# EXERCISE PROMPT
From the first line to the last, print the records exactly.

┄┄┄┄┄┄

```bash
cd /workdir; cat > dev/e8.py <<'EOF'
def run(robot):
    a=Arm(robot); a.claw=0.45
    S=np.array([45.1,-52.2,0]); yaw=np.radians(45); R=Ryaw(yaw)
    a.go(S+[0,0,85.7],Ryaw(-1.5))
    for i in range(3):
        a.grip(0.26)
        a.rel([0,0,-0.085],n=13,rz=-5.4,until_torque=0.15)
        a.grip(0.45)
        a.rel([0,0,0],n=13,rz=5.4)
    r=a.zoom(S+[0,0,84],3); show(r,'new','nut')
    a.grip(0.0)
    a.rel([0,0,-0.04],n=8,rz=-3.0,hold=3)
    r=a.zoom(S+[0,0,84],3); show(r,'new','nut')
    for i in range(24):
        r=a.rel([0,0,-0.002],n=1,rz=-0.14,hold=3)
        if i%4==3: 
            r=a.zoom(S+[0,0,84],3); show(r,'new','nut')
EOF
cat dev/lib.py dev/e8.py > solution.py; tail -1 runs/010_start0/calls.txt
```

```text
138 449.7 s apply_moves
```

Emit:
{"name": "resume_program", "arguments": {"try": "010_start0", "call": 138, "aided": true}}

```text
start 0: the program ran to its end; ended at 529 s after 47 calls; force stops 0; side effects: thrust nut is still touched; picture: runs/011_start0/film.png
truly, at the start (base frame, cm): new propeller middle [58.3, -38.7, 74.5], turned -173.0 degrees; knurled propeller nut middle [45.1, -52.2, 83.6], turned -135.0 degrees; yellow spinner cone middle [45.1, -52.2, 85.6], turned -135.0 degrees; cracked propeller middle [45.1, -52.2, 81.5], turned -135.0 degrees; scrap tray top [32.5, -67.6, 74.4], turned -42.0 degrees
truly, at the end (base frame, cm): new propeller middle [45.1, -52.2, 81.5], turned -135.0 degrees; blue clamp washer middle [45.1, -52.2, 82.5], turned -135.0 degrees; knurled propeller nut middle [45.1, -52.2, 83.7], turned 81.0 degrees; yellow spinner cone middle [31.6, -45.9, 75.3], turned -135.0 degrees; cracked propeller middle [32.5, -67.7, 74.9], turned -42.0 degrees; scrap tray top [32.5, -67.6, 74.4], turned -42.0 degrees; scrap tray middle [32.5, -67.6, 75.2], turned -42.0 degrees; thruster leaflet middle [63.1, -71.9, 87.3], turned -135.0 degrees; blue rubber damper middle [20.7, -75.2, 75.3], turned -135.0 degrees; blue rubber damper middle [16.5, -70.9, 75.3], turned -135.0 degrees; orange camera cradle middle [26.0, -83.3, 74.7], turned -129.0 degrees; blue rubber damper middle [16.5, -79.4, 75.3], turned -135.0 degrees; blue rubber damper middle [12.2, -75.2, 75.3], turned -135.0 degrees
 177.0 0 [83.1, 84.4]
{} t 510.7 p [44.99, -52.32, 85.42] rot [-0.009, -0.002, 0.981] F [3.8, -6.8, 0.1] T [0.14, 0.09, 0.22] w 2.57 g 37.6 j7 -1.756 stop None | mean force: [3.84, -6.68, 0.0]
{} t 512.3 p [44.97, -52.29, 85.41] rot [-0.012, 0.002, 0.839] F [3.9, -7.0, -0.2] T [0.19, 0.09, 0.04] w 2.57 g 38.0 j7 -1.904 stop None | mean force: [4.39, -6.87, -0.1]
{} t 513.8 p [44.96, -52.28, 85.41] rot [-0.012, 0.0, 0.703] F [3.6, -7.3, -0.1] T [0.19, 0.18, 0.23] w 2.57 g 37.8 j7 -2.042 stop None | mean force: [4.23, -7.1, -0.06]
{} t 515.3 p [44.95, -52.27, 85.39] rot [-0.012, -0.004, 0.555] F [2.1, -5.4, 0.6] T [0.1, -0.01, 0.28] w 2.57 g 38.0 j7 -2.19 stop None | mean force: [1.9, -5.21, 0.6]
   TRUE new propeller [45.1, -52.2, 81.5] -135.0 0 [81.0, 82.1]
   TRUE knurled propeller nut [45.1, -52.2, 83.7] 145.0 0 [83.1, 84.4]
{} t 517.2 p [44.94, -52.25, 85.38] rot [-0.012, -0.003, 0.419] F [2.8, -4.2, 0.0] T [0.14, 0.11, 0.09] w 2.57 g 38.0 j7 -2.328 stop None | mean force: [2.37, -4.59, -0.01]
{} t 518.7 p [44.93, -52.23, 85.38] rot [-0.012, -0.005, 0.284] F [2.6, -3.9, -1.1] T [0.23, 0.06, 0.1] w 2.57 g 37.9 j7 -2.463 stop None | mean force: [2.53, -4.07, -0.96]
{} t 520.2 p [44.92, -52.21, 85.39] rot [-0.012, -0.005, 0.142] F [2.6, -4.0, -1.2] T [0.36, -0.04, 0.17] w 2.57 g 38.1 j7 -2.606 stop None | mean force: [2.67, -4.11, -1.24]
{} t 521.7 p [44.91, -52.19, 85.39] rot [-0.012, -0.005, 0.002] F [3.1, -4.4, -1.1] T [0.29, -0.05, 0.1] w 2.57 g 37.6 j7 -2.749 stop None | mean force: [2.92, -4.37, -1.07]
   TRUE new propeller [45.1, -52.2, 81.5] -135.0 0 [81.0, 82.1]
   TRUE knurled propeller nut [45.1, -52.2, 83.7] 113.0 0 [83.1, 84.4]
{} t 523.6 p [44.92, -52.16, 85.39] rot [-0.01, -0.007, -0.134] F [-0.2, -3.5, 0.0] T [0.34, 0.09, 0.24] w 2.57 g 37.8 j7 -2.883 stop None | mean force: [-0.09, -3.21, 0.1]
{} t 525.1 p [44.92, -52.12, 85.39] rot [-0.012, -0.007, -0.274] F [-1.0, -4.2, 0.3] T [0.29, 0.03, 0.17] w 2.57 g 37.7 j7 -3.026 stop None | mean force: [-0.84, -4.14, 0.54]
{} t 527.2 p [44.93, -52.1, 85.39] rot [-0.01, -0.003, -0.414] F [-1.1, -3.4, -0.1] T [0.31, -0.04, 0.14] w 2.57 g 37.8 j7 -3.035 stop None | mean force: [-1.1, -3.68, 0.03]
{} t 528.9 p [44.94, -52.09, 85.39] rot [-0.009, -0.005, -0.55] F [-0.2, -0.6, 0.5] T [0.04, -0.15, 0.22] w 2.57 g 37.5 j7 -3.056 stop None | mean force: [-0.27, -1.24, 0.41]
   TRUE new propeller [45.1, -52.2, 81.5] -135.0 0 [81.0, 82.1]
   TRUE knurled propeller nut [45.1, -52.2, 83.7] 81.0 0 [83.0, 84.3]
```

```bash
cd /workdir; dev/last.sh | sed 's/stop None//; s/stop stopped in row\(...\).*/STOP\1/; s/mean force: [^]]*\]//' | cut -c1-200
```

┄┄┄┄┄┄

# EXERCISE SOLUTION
```bash
cd /workdir; cat > dev/e8.py <<'EOF'
def run(robot):
    a=Arm(robot); a.claw=0.45
    S=np.array([45.1,-52.2,0]); yaw=np.radians(45); R=Ryaw(yaw)
    a.go(S+[0,0,85.7],Ryaw(-1.5))
    for i in range(3):
        a.grip(0.26)
        a.rel([0,0,-0.085],n=13,rz=-5.4,until_torque=0.15)
        a.grip(0.45)
        a.rel([0,0,0],n=13,rz=5.4)
    r=a.zoom(S+[0,0,84],3); show(r,'new','nut')
    a.grip(0.0)
    a.rel([0,0,-0.04],n=8,rz=-3.0,hold=3)
    r=a.zoom(S+[0,0,84],3); show(r,'new','nut')
    for i in range(24):
        r=a.rel([0,0,-0.002],n=1,rz=-0.14,hold=3)
        if i%4==3: 
            r=a.zoom(S+[0,0,84],3); show(r,'new','nut')
EOF
cat dev/lib.py dev/e8.py > solution.py; tail -1 runs/010_start0/calls.txt
```

```text
138 449.7 s apply_moves
```

Emit:
{"name": "resume_program", "arguments": {"try": "010_start0", "call": 138, "aided": true}}

```text
start 0: the program ran to its end; ended at 529 s after 47 calls; force stops 0; side effects: thrust nut is still touched; picture: runs/011_start0/film.png
truly, at the start (base frame, cm): new propeller middle [58.3, -38.7, 74.5], turned -173.0 degrees; knurled propeller nut middle [45.1, -52.2, 83.6], turned -135.0 degrees; yellow spinner cone middle [45.1, -52.2, 85.6], turned -135.0 degrees; cracked propeller middle [45.1, -52.2, 81.5], turned -135.0 degrees; scrap tray top [32.5, -67.6, 74.4], turned -42.0 degrees
truly, at the end (base frame, cm): new propeller middle [45.1, -52.2, 81.5], turned -135.0 degrees; blue clamp washer middle [45.1, -52.2, 82.5], turned -135.0 degrees; knurled propeller nut middle [45.1, -52.2, 83.7], turned 81.0 degrees; yellow spinner cone middle [31.6, -45.9, 75.3], turned -135.0 degrees; cracked propeller middle [32.5, -67.7, 74.9], turned -42.0 degrees; scrap tray top [32.5, -67.6, 74.4], turned -42.0 degrees; scrap tray middle [32.5, -67.6, 75.2], turned -42.0 degrees; thruster leaflet middle [63.1, -71.9, 87.3], turned -135.0 degrees; blue rubber damper middle [20.7, -75.2, 75.3], turned -135.0 degrees; blue rubber damper middle [16.5, -70.9, 75.3], turned -135.0 degrees; orange camera cradle middle [26.0, -83.3, 74.7], turned -129.0 degrees; blue rubber damper middle [16.5, -79.4, 75.3], turned -135.0 degrees; blue rubber damper middle [12.2, -75.2, 75.3], turned -135.0 degrees
 177.0 0 [83.1, 84.4]
{} t 510.7 p [44.99, -52.32, 85.42] rot [-0.009, -0.002, 0.981] F [3.8, -6.8, 0.1] T [0.14, 0.09, 0.22] w 2.57 g 37.6 j7 -1.756 stop None | mean force: [3.84, -6.68, 0.0]
{} t 512.3 p [44.97, -52.29, 85.41] rot [-0.012, 0.002, 0.839] F [3.9, -7.0, -0.2] T [0.19, 0.09, 0.04] w 2.57 g 38.0 j7 -1.904 stop None | mean force: [4.39, -6.87, -0.1]
{} t 513.8 p [44.96, -52.28, 85.41] rot [-0.012, 0.0, 0.703] F [3.6, -7.3, -0.1] T [0.19, 0.18, 0.23] w 2.57 g 37.8 j7 -2.042 stop None | mean force: [4.23, -7.1, -0.06]
{} t 515.3 p [44.95, -52.27, 85.39] rot [-0.012, -0.004, 0.555] F [2.1, -5.4, 0.6] T [0.1, -0.01, 0.28] w 2.57 g 38.0 j7 -2.19 stop None | mean force: [1.9, -5.21, 0.6]
   TRUE new propeller [45.1, -52.2, 81.5] -135.0 0 [81.0, 82.1]
   TRUE knurled propeller nut [45.1, -52.2, 83.7] 145.0 0 [83.1, 84.4]
{} t 517.2 p [44.94, -52.25, 85.38] rot [-0.012, -0.003, 0.419] F [2.8, -4.2, 0.0] T [0.14, 0.11, 0.09] w 2.57 g 38.0 j7 -2.328 stop None | mean force: [2.37, -4.59, -0.01]
{} t 518.7 p [44.93, -52.23, 85.38] rot [-0.012, -0.005, 0.284] F [2.6, -3.9, -1.1] T [0.23, 0.06, 0.1] w 2.57 g 37.9 j7 -2.463 stop None | mean force: [2.53, -4.07, -0.96]
{} t 520.2 p [44.92, -52.21, 85.39] rot [-0.012, -0.005, 0.142] F [2.6, -4.0, -1.2] T [0.36, -0.04, 0.17] w 2.57 g 38.1 j7 -2.606 stop None | mean force: [2.67, -4.11, -1.24]
{} t 521.7 p [44.91, -52.19, 85.39] rot [-0.012, -0.005, 0.002] F [3.1, -4.4, -1.1] T [0.29, -0.05, 0.1] w 2.57 g 37.6 j7 -2.749 stop None | mean force: [2.92, -4.37, -1.07]
   TRUE new propeller [45.1, -52.2, 81.5] -135.0 0 [81.0, 82.1]
   TRUE knurled propeller nut [45.1, -52.2, 83.7] 113.0 0 [83.1, 84.4]
{} t 523.6 p [44.92, -52.16, 85.39] rot [-0.01, -0.007, -0.134] F [-0.2, -3.5, 0.0] T [0.34, 0.09, 0.24] w 2.57 g 37.8 j7 -2.883 stop None | mean force: [-0.09, -3.21, 0.1]
{} t 525.1 p [44.92, -52.12, 85.39] rot [-0.012, -0.007, -0.274] F [-1.0, -4.2, 0.3] T [0.29, 0.03, 0.17] w 2.57 g 37.7 j7 -3.026 stop None | mean force: [-0.84, -4.14, 0.54]
{} t 527.2 p [44.93, -52.1, 85.39] rot [-0.01, -0.003, -0.414] F [-1.1, -3.4, -0.1] T [0.31, -0.04, 0.14] w 2.57 g 37.8 j7 -3.035 stop None | mean force: [-1.1, -3.68, 0.03]
{} t 528.9 p [44.94, -52.09, 85.39] rot [-0.009, -0.005, -0.55] F [-0.2, -0.6, 0.5] T [0.04, -0.15, 0.22] w 2.57 g 37.5 j7 -3.056 stop None | mean force: [-0.27, -1.24, 0.41]
   TRUE new propeller [45.1, -52.2, 81.5] -135.0 0 [81.0, 82.1]
   TRUE knurled propeller nut [45.1, -52.2, 83.7] 81.0 0 [83.0, 84.3]
```

```bash
cd /workdir; dev/last.sh | sed 's/stop None//; s/stop stopped in row\(...\).*/STOP\1/; s/mean force: [^]]*\]//' | cut -c1-200
```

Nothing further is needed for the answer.